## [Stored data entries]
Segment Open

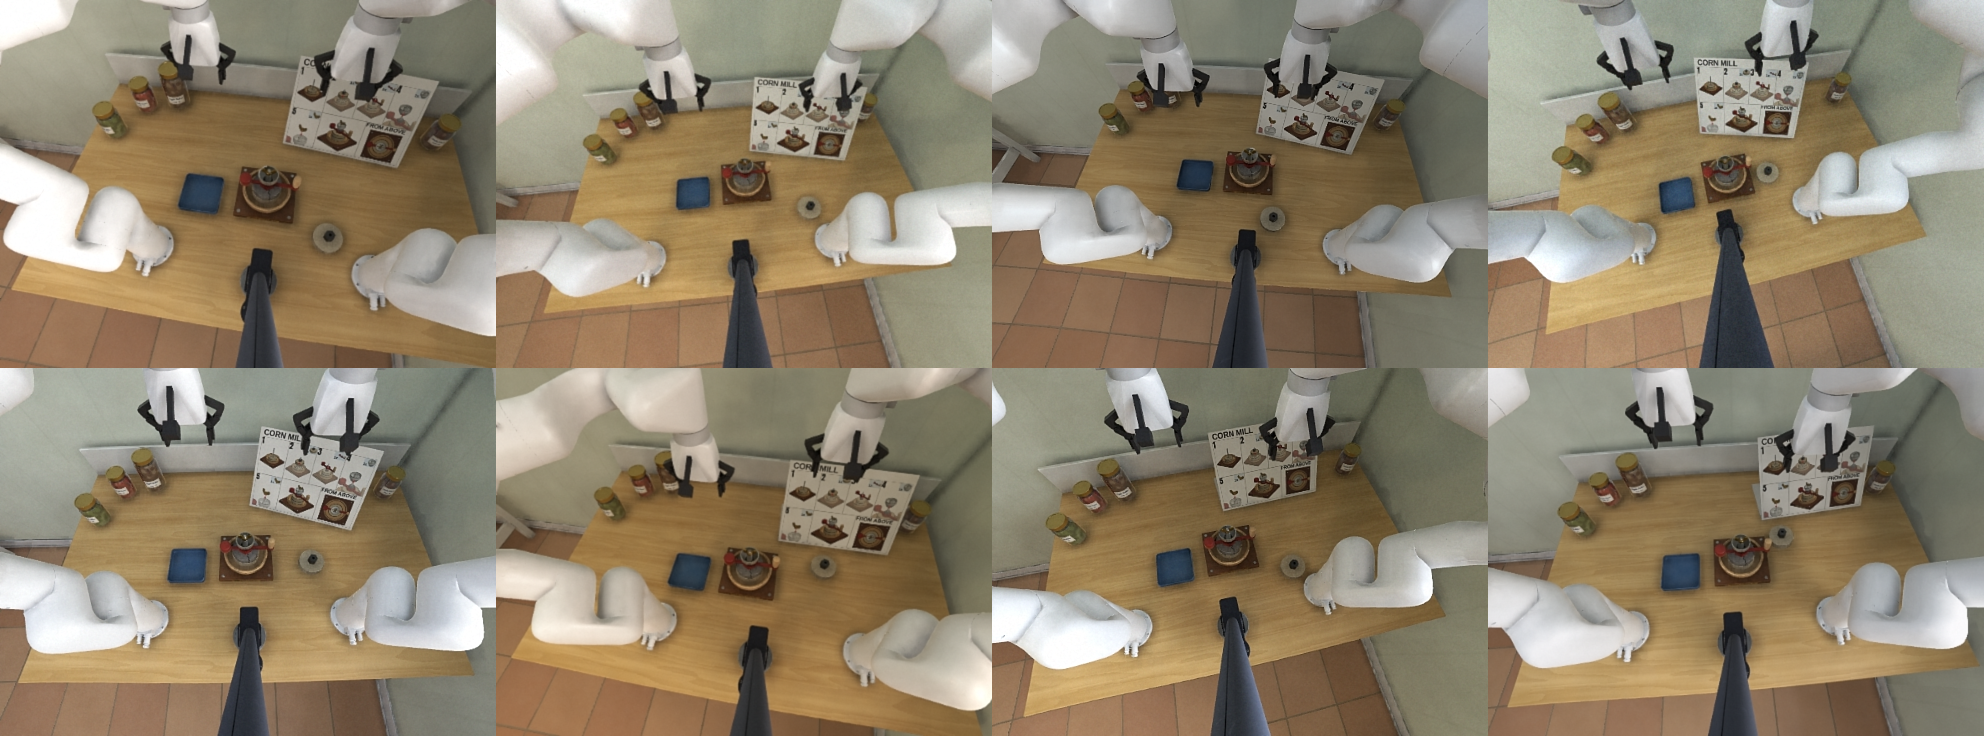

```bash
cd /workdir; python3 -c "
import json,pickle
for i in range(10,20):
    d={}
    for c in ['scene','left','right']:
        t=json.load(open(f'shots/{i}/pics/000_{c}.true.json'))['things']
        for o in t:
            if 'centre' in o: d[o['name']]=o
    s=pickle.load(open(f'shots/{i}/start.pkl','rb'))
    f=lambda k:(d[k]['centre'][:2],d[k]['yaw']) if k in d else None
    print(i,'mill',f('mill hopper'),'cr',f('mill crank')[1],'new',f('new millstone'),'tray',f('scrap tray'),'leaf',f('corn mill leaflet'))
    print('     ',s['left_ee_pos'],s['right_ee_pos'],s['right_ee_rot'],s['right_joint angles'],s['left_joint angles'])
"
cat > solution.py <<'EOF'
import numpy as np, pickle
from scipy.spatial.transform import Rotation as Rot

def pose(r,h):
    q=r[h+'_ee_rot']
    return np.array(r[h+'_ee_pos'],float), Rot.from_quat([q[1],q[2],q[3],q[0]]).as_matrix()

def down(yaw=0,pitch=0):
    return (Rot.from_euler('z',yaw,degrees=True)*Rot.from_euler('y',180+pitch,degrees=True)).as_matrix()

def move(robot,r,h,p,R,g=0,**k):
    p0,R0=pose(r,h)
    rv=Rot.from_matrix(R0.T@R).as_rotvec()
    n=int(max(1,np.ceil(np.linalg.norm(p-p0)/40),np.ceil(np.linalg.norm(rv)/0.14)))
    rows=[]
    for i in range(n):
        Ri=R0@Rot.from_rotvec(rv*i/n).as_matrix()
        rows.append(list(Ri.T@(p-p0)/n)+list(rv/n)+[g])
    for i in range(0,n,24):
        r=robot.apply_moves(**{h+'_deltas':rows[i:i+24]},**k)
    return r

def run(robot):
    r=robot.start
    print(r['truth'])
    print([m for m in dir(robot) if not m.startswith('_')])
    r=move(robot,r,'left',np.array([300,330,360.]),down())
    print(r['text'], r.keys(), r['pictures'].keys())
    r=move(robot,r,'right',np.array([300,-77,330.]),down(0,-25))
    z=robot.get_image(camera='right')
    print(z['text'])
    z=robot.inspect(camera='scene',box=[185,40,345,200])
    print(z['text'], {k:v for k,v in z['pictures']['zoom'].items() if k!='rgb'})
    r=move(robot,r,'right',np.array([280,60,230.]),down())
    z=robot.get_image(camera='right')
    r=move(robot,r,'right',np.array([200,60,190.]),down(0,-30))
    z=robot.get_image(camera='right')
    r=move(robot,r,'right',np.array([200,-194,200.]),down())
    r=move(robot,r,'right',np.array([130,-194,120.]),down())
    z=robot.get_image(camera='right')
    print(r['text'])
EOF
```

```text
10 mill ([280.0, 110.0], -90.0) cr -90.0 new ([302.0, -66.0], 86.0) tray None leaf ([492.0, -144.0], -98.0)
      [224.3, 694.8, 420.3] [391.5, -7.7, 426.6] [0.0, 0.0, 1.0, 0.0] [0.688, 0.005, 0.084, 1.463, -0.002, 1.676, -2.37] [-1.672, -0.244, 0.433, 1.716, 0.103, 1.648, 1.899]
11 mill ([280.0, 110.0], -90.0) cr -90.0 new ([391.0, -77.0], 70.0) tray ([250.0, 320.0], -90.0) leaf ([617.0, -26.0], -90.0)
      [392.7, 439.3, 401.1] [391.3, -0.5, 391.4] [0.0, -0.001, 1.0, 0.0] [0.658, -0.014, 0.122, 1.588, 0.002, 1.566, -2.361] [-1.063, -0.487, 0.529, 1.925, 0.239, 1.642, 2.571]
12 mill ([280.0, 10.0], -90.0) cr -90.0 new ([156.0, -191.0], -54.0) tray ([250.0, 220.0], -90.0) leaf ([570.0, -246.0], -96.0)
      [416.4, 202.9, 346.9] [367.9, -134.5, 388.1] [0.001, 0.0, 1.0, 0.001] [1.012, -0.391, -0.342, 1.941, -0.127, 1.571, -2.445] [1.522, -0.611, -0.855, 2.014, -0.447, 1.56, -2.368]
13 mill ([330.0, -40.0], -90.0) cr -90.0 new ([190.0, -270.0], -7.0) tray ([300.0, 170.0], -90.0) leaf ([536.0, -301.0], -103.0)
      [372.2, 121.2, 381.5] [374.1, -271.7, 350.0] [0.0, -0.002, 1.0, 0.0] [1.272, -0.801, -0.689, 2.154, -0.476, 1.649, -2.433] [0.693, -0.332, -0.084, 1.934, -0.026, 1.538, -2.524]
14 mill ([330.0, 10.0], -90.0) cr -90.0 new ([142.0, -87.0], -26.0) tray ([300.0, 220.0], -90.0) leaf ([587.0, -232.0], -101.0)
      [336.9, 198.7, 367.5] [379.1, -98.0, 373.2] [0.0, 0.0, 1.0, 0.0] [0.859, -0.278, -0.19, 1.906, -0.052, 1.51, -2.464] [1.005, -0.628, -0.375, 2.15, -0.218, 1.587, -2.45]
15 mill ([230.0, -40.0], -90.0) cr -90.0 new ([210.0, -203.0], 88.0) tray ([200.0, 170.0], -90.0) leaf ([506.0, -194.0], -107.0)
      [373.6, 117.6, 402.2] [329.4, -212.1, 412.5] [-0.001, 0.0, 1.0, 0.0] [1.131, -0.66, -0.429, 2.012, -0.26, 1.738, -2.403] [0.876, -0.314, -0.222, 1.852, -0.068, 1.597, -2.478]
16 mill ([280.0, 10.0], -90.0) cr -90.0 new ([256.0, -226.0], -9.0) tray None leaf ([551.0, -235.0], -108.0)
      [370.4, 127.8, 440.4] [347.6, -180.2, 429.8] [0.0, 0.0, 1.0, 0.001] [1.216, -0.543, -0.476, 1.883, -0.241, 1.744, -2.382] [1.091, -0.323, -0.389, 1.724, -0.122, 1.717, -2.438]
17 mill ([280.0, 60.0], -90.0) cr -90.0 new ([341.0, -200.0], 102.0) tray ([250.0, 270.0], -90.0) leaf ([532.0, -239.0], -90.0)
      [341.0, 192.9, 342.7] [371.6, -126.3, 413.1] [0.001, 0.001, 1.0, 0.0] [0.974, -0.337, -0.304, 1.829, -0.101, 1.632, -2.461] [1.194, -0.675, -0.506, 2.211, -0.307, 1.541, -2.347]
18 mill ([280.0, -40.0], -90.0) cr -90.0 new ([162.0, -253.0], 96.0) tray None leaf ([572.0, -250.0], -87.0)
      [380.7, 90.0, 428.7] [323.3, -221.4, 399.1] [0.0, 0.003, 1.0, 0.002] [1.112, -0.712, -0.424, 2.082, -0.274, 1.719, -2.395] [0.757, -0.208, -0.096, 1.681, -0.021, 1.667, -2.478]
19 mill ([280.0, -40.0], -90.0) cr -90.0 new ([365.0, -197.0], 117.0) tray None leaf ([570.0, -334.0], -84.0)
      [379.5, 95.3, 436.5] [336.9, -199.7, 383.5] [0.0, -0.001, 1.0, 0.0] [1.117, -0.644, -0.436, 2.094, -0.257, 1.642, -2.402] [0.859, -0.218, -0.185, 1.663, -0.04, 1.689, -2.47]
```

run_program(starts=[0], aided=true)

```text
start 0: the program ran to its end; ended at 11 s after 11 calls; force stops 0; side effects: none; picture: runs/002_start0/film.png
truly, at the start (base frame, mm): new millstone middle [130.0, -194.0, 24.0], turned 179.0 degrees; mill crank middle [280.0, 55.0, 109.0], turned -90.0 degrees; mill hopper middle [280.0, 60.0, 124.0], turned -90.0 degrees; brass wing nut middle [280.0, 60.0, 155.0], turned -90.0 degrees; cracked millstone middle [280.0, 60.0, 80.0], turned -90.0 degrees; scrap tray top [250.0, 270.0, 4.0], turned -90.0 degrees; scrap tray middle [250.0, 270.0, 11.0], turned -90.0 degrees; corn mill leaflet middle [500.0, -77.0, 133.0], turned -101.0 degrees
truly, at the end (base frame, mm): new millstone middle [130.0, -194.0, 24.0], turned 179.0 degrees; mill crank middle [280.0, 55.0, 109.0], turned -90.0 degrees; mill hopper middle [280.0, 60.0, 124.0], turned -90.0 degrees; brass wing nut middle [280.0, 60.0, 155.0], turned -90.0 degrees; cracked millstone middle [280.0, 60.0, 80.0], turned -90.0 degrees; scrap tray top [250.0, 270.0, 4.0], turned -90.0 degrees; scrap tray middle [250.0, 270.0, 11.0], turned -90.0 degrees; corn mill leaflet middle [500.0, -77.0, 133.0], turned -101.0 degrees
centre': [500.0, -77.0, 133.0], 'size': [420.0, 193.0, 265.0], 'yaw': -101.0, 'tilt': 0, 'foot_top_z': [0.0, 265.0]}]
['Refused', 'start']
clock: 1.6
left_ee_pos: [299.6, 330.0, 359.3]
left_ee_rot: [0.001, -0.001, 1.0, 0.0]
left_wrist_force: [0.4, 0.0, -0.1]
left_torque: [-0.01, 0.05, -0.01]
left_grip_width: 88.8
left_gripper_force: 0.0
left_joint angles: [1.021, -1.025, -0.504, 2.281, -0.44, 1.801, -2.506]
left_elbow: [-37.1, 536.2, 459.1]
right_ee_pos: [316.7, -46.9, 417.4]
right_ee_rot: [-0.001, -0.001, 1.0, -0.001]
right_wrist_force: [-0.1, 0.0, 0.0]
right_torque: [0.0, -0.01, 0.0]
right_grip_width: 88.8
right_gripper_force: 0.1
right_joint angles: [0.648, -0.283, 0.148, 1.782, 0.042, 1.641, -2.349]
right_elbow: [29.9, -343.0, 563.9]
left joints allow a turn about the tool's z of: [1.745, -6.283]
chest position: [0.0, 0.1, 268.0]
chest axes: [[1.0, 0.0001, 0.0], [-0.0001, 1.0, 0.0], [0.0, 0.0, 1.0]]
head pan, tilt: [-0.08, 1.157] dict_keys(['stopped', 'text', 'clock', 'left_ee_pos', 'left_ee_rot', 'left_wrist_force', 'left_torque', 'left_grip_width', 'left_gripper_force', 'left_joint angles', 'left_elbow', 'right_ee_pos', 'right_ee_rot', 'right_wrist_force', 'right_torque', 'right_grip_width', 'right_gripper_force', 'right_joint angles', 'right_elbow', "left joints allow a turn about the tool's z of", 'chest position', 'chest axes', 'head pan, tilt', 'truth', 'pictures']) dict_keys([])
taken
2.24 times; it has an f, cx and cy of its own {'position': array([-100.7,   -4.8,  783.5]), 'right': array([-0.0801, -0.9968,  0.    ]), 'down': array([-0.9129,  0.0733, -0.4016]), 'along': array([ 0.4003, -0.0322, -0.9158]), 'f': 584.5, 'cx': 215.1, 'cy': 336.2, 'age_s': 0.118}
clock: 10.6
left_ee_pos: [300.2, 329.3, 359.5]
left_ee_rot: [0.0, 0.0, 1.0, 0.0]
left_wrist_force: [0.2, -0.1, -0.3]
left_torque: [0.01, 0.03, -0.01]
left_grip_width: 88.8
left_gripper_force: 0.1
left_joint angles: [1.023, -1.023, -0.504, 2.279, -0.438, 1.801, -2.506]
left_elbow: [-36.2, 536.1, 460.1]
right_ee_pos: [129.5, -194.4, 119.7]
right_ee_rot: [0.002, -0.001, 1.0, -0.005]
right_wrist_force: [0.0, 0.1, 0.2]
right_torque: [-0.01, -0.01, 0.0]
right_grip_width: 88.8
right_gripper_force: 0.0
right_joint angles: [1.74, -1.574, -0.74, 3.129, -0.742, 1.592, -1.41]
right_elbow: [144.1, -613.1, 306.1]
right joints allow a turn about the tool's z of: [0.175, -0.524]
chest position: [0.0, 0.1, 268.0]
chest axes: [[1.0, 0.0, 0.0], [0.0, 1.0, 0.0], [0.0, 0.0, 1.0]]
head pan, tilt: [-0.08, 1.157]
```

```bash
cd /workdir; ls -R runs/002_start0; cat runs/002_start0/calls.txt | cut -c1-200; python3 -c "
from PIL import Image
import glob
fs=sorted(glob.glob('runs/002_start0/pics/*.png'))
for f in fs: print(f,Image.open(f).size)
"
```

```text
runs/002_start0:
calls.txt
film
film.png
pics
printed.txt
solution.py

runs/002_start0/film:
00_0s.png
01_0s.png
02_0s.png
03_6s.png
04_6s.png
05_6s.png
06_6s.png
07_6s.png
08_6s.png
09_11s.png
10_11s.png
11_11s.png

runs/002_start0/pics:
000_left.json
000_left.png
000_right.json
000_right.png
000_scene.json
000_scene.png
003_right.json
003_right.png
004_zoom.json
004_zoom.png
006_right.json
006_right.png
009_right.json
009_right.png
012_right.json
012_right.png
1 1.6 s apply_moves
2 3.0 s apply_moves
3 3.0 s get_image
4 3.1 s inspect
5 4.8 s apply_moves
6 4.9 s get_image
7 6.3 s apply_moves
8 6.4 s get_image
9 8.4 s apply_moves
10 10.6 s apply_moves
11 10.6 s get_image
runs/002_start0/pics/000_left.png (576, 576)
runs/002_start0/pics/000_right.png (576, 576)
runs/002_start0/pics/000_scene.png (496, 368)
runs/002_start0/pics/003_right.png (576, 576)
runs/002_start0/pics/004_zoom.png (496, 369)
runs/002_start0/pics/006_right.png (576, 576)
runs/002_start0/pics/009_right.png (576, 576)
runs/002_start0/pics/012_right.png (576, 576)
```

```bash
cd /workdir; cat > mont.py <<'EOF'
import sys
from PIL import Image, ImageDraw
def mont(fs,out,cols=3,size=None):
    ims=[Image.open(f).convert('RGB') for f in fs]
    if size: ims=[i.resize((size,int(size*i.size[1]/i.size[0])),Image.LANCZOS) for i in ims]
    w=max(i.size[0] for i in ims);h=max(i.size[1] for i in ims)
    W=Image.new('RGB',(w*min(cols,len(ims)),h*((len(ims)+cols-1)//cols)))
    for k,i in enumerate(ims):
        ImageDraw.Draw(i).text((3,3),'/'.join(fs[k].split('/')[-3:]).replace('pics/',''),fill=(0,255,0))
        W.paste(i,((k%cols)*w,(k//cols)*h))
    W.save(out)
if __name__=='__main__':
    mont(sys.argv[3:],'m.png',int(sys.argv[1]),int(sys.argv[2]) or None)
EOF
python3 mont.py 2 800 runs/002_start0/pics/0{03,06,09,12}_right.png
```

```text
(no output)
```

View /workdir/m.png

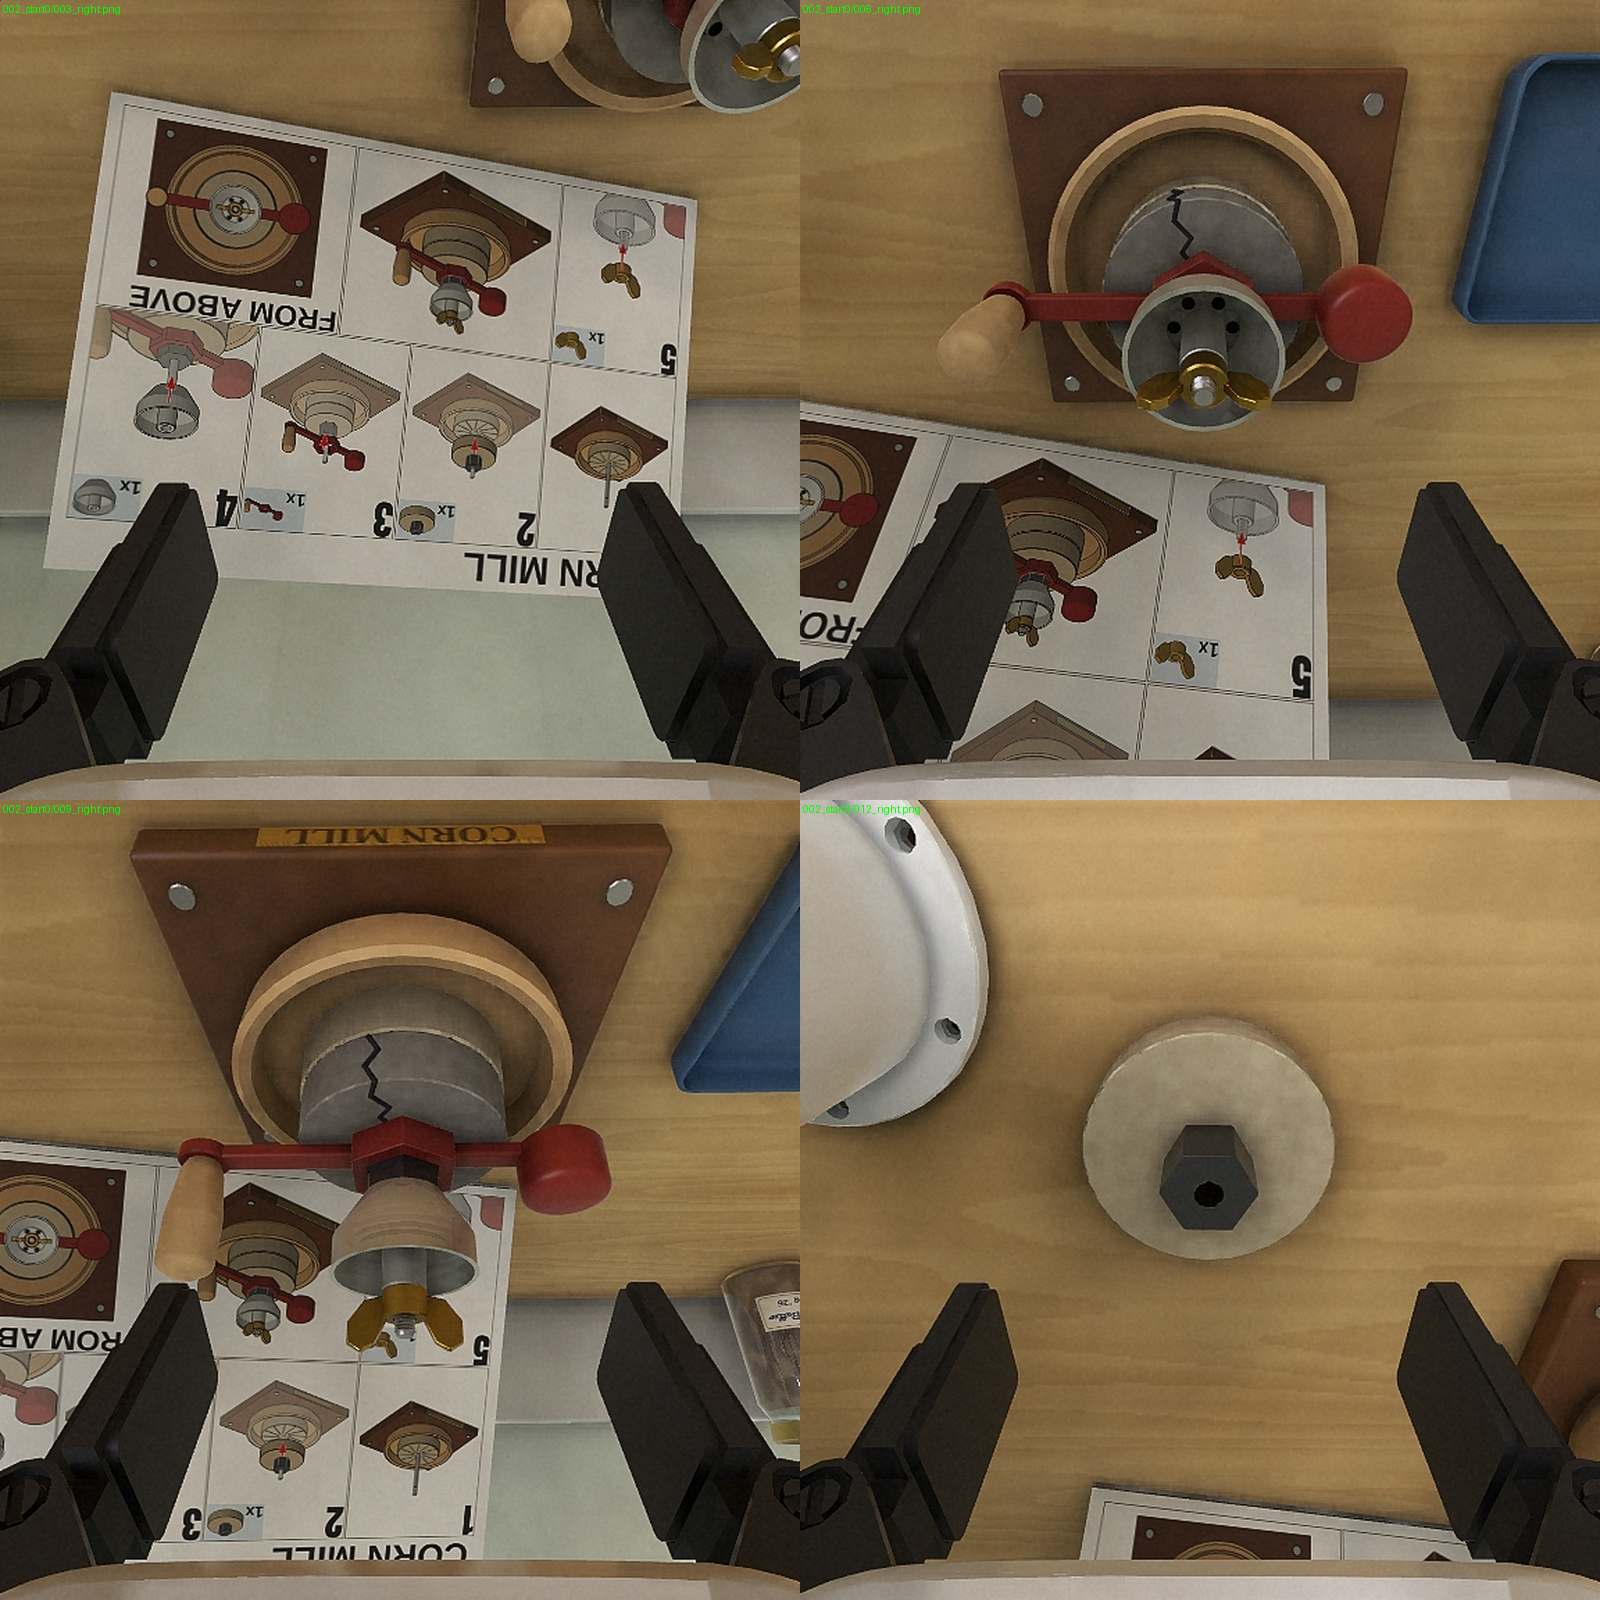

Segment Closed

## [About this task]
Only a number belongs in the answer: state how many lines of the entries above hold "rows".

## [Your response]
3